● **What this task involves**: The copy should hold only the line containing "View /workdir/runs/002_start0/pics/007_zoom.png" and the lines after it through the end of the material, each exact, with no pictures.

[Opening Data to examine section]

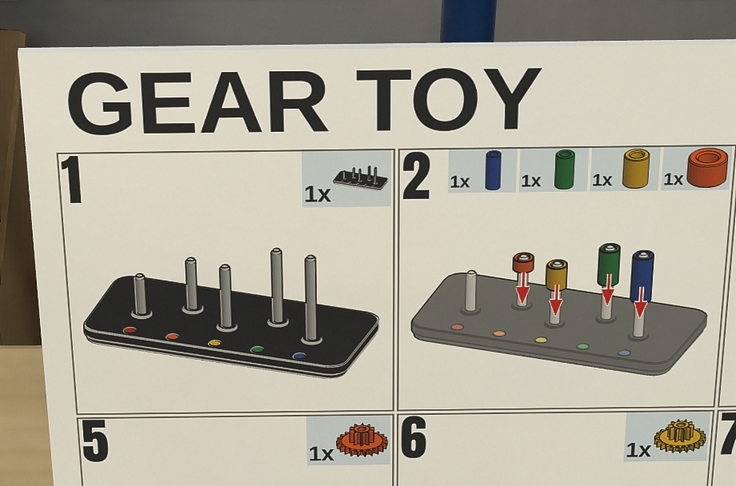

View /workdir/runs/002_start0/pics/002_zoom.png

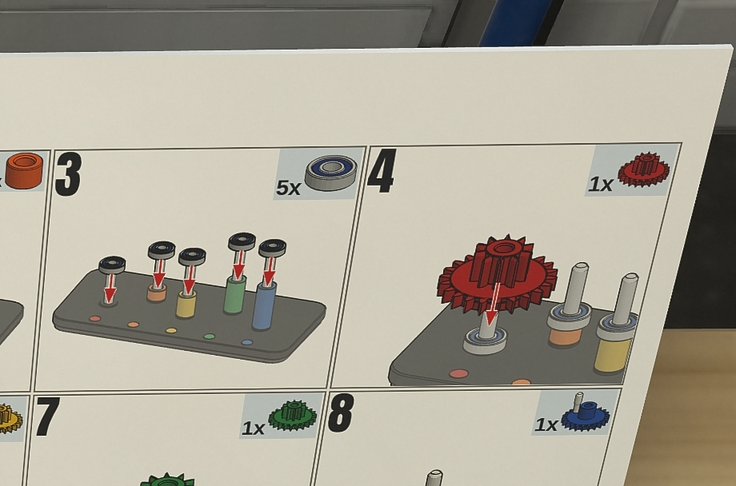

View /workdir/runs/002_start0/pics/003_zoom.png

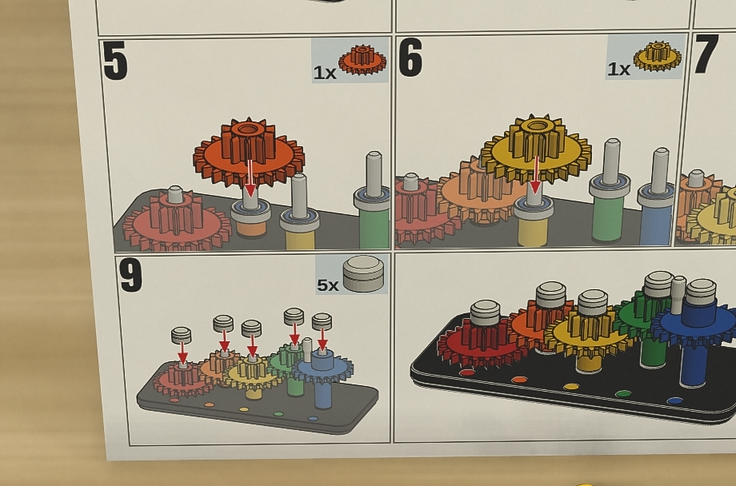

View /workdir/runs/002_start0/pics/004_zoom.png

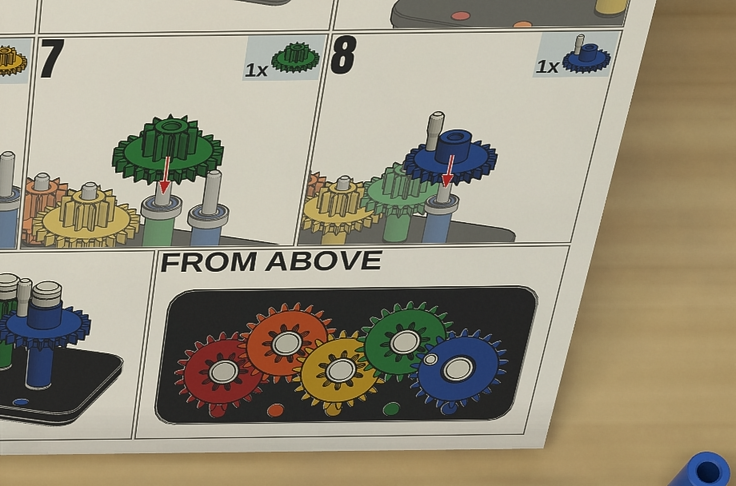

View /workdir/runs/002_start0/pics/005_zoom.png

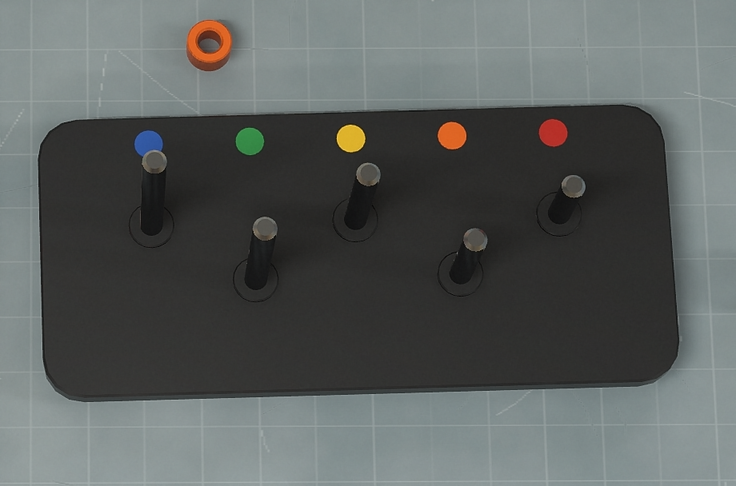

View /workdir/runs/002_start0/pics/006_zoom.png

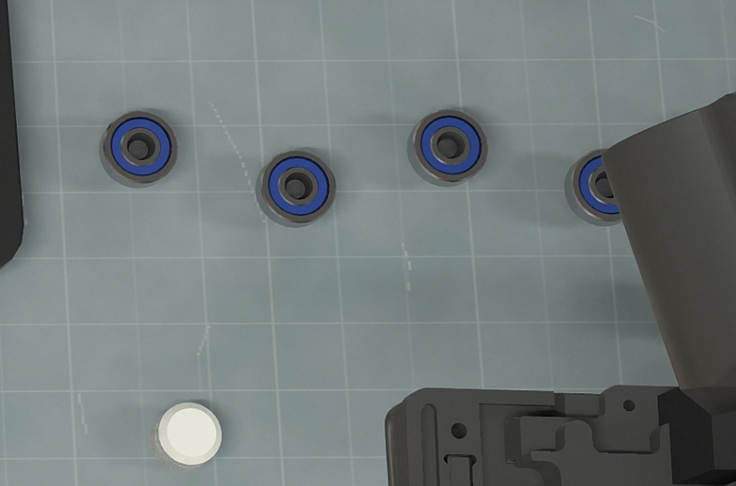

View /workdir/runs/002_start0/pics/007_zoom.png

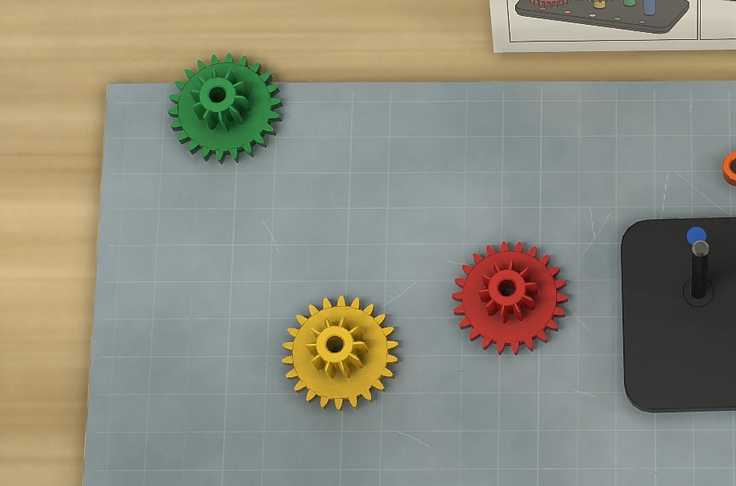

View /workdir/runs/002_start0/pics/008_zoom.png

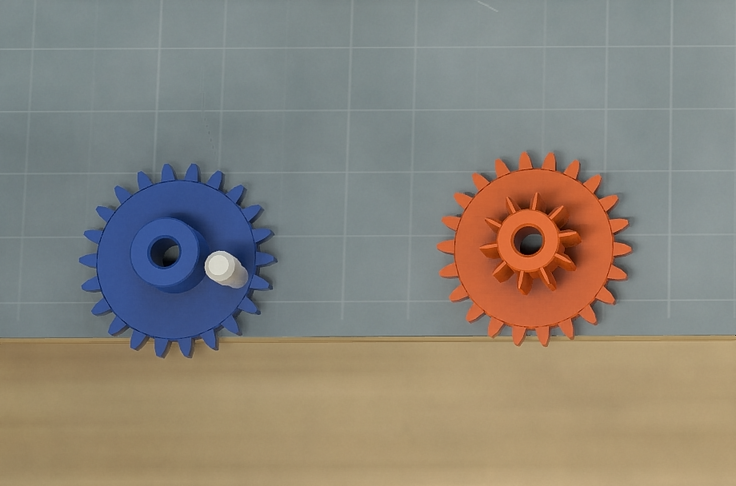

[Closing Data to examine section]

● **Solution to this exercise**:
View /workdir/runs/002_start0/pics/007_zoom.png


View /workdir/runs/002_start0/pics/008_zoom.png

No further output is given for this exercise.